It was the best of times. Wahunsenacawh, also known as Chief Powhatan, had settled into a new capital town on a bay off what is now the York River.

An encore of a Spring, 2006 story, in observance of the 2013 Werowocomoco site dedication.The site, known as Werowocomoco, was not a newly created community, but it was a strategic location from which to administer a power base. Powhatan was the mamanatowick, the "great king" of the Virginia Tidewater, ruling an area ranging from just south of the James River north to the Potomac and from the fall line near today's I-95 eastward to include the Eastern Shore. Martin Gallivan, associate professor of anthropology at the College of William & Mary, points to Purton Bay, site of Werowocomoco, on a large map covering one wall of the facilities of the Werowocomoco Research Group, located in Washington Hall.

"The rivers were the interstate highways of the time," Gallivan said. "Powhatan moved his home from his birthplace on the James River to the York River. His chiefdom ranged over the coastal plain of Virginia. If you draw a map of these river highways, you see the York is fairly central and Purton Bay, where Werowocomoco is located, is fairly central on the York. So, my initial interpretation is that Wero is geographically central to this world of Algonquin-speaking Indians on the Coastal Plain."

Canoes brought a stream of tribute to the great king from his subject people, who were collectively known as Powhatans. Corn and other food, shell beads, copper items and deer skins came to the mamanatowick at his capital city through a stable system of governance administered through sub-chiefs, or weroances, among thirty-odd districts comprising dozens of villages and about 15,000 people.

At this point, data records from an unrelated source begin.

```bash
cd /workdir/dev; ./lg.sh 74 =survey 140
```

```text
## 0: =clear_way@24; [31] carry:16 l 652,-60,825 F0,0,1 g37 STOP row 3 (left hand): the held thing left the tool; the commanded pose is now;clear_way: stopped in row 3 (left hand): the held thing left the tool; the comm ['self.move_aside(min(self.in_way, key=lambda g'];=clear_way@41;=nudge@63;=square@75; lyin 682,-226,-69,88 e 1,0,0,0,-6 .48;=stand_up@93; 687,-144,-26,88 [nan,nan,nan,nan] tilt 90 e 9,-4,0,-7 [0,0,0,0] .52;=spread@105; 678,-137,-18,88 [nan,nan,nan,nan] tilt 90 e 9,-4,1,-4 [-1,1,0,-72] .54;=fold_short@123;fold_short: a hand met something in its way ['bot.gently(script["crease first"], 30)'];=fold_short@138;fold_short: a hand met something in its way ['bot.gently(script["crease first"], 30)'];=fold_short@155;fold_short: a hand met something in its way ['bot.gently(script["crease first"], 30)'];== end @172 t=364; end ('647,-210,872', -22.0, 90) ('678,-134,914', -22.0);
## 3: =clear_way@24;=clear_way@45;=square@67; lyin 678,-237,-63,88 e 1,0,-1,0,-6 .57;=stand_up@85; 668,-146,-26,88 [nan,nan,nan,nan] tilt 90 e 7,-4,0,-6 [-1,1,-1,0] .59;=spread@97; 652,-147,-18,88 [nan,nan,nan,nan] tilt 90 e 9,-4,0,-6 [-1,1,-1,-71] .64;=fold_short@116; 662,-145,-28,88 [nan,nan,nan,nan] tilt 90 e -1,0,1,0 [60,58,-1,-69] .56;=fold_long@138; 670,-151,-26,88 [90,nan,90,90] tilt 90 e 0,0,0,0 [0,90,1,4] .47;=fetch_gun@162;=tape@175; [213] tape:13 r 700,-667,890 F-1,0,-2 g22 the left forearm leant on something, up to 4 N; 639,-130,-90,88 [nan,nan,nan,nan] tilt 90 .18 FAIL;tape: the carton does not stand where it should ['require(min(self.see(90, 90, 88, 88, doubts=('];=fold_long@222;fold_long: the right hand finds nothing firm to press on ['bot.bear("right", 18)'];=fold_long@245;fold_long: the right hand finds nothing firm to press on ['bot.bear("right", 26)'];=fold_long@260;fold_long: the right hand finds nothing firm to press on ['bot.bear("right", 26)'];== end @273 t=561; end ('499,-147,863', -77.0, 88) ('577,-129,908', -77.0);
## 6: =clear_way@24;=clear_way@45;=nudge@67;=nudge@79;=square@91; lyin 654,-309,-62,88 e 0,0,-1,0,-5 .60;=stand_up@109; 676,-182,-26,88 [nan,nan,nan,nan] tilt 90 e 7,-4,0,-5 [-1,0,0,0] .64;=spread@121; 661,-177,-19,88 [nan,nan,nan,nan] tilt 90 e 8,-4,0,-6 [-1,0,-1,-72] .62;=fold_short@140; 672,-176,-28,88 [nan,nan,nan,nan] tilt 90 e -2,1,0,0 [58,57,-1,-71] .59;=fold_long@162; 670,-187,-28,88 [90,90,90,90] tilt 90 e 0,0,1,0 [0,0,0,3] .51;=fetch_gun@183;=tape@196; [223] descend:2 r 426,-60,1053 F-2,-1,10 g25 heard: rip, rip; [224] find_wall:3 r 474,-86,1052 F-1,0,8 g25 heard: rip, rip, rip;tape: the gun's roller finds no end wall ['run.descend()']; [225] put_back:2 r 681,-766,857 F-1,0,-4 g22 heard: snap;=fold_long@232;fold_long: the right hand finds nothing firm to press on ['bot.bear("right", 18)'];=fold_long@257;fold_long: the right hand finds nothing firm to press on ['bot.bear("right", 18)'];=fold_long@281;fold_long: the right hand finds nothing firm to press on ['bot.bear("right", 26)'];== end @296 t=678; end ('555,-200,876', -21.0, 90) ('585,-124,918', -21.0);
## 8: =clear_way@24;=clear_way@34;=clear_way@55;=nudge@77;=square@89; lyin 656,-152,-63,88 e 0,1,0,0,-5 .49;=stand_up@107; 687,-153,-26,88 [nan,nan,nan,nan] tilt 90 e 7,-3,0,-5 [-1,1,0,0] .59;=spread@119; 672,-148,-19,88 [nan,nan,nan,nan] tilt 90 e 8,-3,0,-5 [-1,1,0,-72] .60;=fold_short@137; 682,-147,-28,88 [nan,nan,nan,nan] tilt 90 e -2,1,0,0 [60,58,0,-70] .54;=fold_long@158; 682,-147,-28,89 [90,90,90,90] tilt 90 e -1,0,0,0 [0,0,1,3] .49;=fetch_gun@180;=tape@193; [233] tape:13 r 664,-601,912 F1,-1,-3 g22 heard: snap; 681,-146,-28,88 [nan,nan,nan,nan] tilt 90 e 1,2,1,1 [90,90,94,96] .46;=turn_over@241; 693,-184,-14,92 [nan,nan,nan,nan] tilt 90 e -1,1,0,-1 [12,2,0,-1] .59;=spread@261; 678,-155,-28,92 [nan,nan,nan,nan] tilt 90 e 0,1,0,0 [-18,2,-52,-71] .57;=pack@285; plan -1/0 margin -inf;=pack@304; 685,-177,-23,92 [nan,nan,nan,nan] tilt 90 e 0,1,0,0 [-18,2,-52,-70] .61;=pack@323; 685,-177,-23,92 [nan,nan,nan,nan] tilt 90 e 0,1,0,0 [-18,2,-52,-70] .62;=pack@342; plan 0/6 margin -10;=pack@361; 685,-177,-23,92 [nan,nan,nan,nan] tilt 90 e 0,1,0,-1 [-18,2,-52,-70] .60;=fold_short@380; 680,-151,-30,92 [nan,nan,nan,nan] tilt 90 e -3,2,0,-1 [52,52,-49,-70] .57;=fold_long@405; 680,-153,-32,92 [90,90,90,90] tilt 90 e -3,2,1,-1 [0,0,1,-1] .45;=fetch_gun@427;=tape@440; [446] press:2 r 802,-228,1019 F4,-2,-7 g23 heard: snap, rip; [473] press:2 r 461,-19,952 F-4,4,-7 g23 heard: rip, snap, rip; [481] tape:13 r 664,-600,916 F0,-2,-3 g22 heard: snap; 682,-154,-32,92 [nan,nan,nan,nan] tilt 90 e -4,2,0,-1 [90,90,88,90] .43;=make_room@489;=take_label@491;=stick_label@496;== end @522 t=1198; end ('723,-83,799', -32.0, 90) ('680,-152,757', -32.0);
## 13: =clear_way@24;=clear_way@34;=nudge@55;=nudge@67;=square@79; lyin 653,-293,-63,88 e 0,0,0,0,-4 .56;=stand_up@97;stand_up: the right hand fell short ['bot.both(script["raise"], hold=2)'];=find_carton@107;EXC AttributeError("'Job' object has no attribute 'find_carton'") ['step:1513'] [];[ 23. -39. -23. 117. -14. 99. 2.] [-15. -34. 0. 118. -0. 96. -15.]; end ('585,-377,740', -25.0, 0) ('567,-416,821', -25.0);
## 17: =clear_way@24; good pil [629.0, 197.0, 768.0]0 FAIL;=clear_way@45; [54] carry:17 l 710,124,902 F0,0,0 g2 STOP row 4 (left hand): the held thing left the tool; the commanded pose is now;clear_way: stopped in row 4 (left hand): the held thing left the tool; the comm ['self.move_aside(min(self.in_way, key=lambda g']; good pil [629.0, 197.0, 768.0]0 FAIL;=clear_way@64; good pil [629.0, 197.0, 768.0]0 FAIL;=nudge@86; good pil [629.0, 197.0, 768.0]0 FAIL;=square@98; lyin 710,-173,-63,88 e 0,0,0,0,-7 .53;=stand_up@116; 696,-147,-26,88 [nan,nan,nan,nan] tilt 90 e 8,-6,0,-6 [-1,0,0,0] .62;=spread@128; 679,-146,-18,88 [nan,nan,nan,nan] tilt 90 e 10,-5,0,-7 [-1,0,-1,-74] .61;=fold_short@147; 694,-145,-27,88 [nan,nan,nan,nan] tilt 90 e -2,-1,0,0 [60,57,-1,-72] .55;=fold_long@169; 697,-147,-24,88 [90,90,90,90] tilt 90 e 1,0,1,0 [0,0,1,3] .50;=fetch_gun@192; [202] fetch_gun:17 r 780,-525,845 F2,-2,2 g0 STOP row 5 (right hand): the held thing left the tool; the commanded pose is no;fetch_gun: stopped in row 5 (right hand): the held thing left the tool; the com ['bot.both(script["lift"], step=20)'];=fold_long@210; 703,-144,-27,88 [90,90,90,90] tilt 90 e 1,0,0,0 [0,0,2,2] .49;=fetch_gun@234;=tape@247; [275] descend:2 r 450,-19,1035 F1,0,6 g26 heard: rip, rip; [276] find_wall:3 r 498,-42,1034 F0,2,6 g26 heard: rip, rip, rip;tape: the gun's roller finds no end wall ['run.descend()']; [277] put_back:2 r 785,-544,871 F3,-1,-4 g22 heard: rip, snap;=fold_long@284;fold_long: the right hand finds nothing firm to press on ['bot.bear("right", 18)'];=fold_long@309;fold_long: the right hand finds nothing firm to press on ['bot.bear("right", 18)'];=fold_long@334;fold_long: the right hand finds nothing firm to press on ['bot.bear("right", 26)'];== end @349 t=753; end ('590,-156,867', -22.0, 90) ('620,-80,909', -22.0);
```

Meanwhile, down on the James River, times weren't so good. In late 1607, life in Jamestown (also known as James Cittie), the first tentative toehold of what was to become the first permanent English colony in the New World, was so precarious that 400 years later tourists were attracted to the interpretive exhibits of Jamestown by an advertising campaign asking, "Could you have survived?" Odds aren't good, considering that nearly half of the original set of colonists were dead by the end of 1607.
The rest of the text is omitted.